I need $145 for my passport. I have about half of it, unless I need to put gas in the car, which I probably will. But my friend paid for my airfare so I think I need the passport more than I need gas. Except I need the support groups and I have to drive to them, so . . . I hate being on the horns of a dilemma.

I am thinking about B. I know we haven’t planned anything other than hanging out and there isn’t anything that makes me think he likes me especially. I went through this with Joe back in the 80’s. He was good looking, sincere, kind and had a way of looking at you with his full attention. He also had a girlfriend that he was very serious about and eventually married. The first few times I interacted with him, he rather took my breath away. I don’t think he ever knew I felt like that and it’s well over now so if he happens to read this, it’s funny more than embarrassing.

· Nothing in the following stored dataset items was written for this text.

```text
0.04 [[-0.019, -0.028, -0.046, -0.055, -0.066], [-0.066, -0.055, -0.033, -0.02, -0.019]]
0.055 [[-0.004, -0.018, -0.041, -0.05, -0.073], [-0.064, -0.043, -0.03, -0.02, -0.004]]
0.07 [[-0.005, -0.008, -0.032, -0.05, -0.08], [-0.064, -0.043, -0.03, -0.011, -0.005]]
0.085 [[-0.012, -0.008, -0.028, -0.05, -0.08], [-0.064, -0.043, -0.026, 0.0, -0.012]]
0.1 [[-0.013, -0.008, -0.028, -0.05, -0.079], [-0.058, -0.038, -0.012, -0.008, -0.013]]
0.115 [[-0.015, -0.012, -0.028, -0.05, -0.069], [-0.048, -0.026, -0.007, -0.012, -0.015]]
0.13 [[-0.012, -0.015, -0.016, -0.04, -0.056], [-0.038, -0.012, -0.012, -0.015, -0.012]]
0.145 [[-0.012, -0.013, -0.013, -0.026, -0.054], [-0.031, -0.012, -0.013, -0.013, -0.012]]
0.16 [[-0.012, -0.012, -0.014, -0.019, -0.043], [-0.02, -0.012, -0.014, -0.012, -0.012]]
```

So B is better looking than I am, and kind and polite and pretty smart. He’s a balanced individual and respectful. Earnest. And he has a way of interacting that feels like you’re the only thing in the world. But he’s like that with P too and I know they’re just friends. Aside: there is something about friendships between men that makes me happy. Anyway, I will just be friendly, I can always use another friend, and hopefully he will never know I am getting all day dreamy.

But for myself, it’s nice to feel like this. I have had no sex drive or even interest in years. Here I am all butterflies and blushes and I thought it was over. Time of life, medication, being plain and pudgy, just seemed like there was no hope of this kind of juiciness. I’m happy for myself, regardless of whether this turns into anything. It’s fun

I long for a couple of dollars to spare so I could get a mocha at a coffee shop. I would like to take my letter writing stuff and take over a table and drink some professionally made coffee. From espresso, not from drip. With dark chocolate. Oh, decadent. LOL. It’s just coffee.

I am tired of being poor. And I will be poor for some weeks more. I need to just suck it up and get on with life.

Someone was very kind to be at the Marvelous Message Board, my SARK group. The organizers decided to drop my membership from $20 a month to $5, which was huge even though I still couldn’t afford it. Then someone anonymous paid for a year for me. So, wow! The kindness of humans is beyond amazing. I am a valued part of the community, and someone was willing to back that up with action. I am honored.

Well, 3 and a half more weeks until food stamps renew, 2 weeks until I can apply for unemployment. Even if I qualify, it’ll be 3 weeks until I get paid, and I’ll only get paid for one week because Texas holds back the first week.

I am going to be so poor for so long. I can’t stand it.